He went on to complain in curiously simple yet dignified language of the changes that have taken place here since he left the island to go to sea before the end of his childhood.

'I have come back,' he said, 'to live in a bit of a house with my sister. The island is not the same at all to what it was. It is little good I can get from the people who are in it now, and anything I have to give them they don't care to have.'

From what I hear this man seems to have shut himself up in a world of individual conceits and theories, and to live aloof at his trade of net-mending, regarded by the other islanders with respect and half-ironical sympathy.

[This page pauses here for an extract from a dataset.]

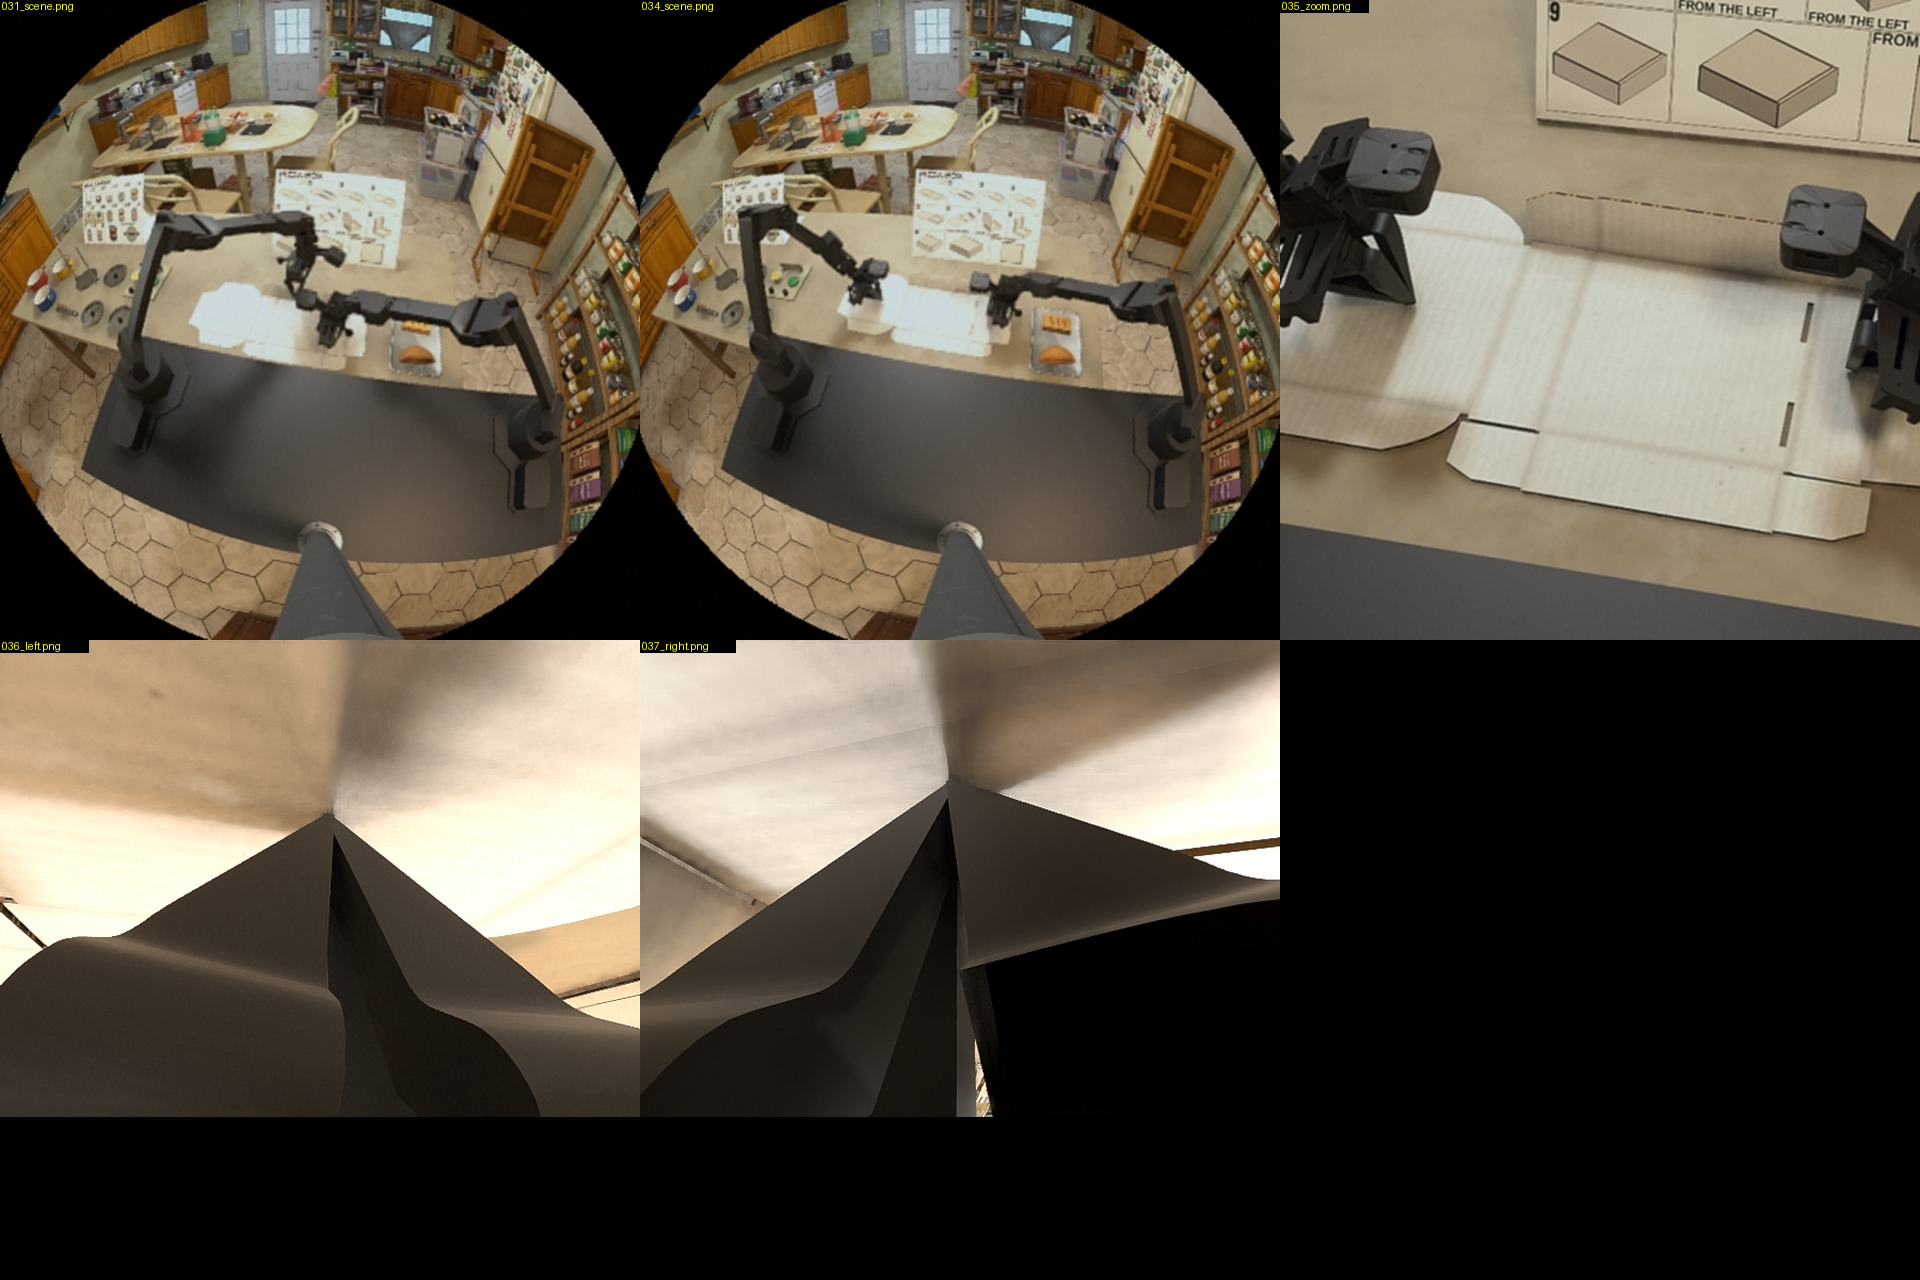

A little later when I went down to the kitchen I found two men from Inishmaan who had been benighted on the island. They seemed a simpler and perhaps a more interesting type than the people here, and talked with careful English about the history of the Duns, and the Book of Ballymote, and the Book of Kells, and other ancient MSS., with the names of which they seemed familiar.

In spite of the charm of my teacher, the old blind man I met the day of my arrival, I have decided to move on to Inishmaan, where Gaelic is more generally used, and the life is perhaps the most primitive that is left in Europe.

I spent all this last day with my blind guide, looking at the antiquities that abound in the west or north-west of the island.

As we set out I noticed among the groups of girls who smiled at our fellowship - old Mourteen says we are like the cuckoo with its pipit - a beautiful oval face with the singularly spiritual expression that is so marked in one type of the West Ireland women. Later in the day, as the old man talked continually of the fairies and the women they have taken, it seemed that there was a possible link between the wild mythology that is accepted on the islands and the strange beauty of the women.

At midday we rested near the ruins of a house, and two beautiful boys came up and sat near us. Old Mourteen asked them why the house was in ruins, and who had lived in it.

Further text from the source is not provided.